Reprinted with permission from FindLaw.com

Distributed denial of service (DDOS) attacks are not creatures of the past. Indeed, they still are with us, as exemplified by the recent DDOS attack on WordPress, a blogging site.

According to recent press reports, this attack impacted connectivity for a large number of the 25 million WordPress bloggers.

The press reports indicate that the magnitude of this distributed denial of service attack was multiple gigabits and tens of millions of packets of information per second, impacting data centers in Chicago, San Antonio and Dallas. While WordPress reportedly is seeking to grapple with the attack, it is having some difficulty based on the sheer size of the attack.

A DDOS attack, in essence, and for the sake of simplicity, is the bombardment of so much data to a Web site that the site is overloaded and shuts down. Obviously, when a commercial Web site is not operational, there is an interruption in business and operational revenue. Thus, DDOS attacks can represent a real threat to the commercial viability of a site.
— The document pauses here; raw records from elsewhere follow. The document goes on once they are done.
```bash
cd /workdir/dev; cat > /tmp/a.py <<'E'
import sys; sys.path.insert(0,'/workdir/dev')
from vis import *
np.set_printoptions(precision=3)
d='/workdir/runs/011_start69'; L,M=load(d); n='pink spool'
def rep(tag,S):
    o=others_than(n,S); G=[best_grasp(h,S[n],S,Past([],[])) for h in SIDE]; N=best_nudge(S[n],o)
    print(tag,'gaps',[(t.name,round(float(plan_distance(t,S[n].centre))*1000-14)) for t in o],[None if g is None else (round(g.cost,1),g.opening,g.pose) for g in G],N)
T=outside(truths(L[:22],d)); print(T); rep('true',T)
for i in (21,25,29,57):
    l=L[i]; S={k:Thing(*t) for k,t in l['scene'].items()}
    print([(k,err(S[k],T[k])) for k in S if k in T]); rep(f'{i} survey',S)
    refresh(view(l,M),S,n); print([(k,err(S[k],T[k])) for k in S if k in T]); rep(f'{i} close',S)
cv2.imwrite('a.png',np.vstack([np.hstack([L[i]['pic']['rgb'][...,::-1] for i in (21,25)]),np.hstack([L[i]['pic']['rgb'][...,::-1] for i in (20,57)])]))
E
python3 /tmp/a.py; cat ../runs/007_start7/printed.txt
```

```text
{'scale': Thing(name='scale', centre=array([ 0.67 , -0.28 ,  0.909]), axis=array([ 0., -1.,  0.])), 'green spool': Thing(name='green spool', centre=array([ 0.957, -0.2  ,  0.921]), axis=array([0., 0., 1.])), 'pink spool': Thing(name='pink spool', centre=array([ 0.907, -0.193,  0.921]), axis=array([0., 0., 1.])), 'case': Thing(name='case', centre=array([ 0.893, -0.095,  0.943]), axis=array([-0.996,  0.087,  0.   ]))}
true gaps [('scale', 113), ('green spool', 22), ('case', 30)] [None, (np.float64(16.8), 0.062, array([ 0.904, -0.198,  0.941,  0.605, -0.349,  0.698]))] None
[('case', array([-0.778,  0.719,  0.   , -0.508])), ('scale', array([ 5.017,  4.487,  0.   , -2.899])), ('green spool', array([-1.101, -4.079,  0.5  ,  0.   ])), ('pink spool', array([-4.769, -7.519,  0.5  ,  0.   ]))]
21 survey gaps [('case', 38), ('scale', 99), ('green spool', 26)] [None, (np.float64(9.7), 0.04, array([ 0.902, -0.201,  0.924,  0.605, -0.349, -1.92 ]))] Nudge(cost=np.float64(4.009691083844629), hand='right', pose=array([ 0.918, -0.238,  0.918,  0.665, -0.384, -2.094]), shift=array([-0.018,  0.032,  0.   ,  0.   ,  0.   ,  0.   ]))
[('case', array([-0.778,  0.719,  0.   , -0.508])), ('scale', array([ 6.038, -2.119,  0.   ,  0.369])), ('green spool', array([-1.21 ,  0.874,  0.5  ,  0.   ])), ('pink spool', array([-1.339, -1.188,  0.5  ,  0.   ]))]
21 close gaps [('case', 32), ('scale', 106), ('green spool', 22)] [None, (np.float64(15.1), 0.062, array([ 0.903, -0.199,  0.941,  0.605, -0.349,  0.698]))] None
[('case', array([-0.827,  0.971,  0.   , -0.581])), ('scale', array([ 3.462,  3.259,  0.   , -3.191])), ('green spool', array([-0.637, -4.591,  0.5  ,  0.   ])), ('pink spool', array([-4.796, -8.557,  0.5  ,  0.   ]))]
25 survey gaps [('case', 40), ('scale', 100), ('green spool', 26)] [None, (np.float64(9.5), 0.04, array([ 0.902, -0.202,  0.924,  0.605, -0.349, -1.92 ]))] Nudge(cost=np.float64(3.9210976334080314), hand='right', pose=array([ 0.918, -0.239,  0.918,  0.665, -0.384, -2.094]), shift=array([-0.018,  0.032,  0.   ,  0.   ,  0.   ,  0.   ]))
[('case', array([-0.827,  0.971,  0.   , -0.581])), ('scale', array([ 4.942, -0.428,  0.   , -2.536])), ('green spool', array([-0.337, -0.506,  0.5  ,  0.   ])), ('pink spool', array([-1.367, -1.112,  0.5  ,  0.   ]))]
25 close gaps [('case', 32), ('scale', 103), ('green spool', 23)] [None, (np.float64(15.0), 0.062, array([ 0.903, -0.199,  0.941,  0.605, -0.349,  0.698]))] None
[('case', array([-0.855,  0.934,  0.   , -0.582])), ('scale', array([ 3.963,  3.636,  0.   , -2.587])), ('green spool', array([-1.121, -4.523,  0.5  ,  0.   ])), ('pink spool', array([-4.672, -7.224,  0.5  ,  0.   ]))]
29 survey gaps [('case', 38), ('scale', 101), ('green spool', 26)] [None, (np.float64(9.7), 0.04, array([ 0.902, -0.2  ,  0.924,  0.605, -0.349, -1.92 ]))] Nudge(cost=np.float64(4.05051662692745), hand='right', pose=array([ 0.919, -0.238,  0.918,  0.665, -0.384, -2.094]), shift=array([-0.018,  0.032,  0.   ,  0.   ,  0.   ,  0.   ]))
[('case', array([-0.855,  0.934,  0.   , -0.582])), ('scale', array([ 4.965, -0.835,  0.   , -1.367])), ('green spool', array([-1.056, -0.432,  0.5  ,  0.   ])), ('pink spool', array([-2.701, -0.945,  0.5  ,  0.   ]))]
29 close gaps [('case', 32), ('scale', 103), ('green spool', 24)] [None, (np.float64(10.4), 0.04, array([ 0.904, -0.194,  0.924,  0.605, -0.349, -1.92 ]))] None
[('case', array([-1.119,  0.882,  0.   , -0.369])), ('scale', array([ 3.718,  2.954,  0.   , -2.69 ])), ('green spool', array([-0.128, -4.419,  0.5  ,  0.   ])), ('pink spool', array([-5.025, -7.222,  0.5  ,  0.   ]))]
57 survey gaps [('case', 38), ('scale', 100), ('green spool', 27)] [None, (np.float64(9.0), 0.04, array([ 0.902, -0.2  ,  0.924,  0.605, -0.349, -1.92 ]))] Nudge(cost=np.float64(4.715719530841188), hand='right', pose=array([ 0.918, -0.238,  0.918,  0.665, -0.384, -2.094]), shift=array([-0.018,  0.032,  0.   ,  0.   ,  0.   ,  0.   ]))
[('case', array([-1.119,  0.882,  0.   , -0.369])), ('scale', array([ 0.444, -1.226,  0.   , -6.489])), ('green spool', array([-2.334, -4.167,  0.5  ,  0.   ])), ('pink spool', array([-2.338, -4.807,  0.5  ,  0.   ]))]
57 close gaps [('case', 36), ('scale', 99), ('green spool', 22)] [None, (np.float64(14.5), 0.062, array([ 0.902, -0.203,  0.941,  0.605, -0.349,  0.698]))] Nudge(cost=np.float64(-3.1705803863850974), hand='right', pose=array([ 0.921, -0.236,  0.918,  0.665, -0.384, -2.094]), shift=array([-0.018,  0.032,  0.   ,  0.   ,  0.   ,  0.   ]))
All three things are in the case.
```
Naturally, to the extent possible, defensive technical measures should be taken to prevent the intrusion of DDOS attacks. And, where such measures are not successful, legal remedies are available.

However, the perpetrators of the attacks may not be sufficiently solvent to make a legal recovery meaningful. Moreover, at times it is difficult to track down and ascertain who actually launched a given DDOS attack. This is because at times as such an attack can be routed through various "zombies" sites, making it difficult to track the attack back to its original source.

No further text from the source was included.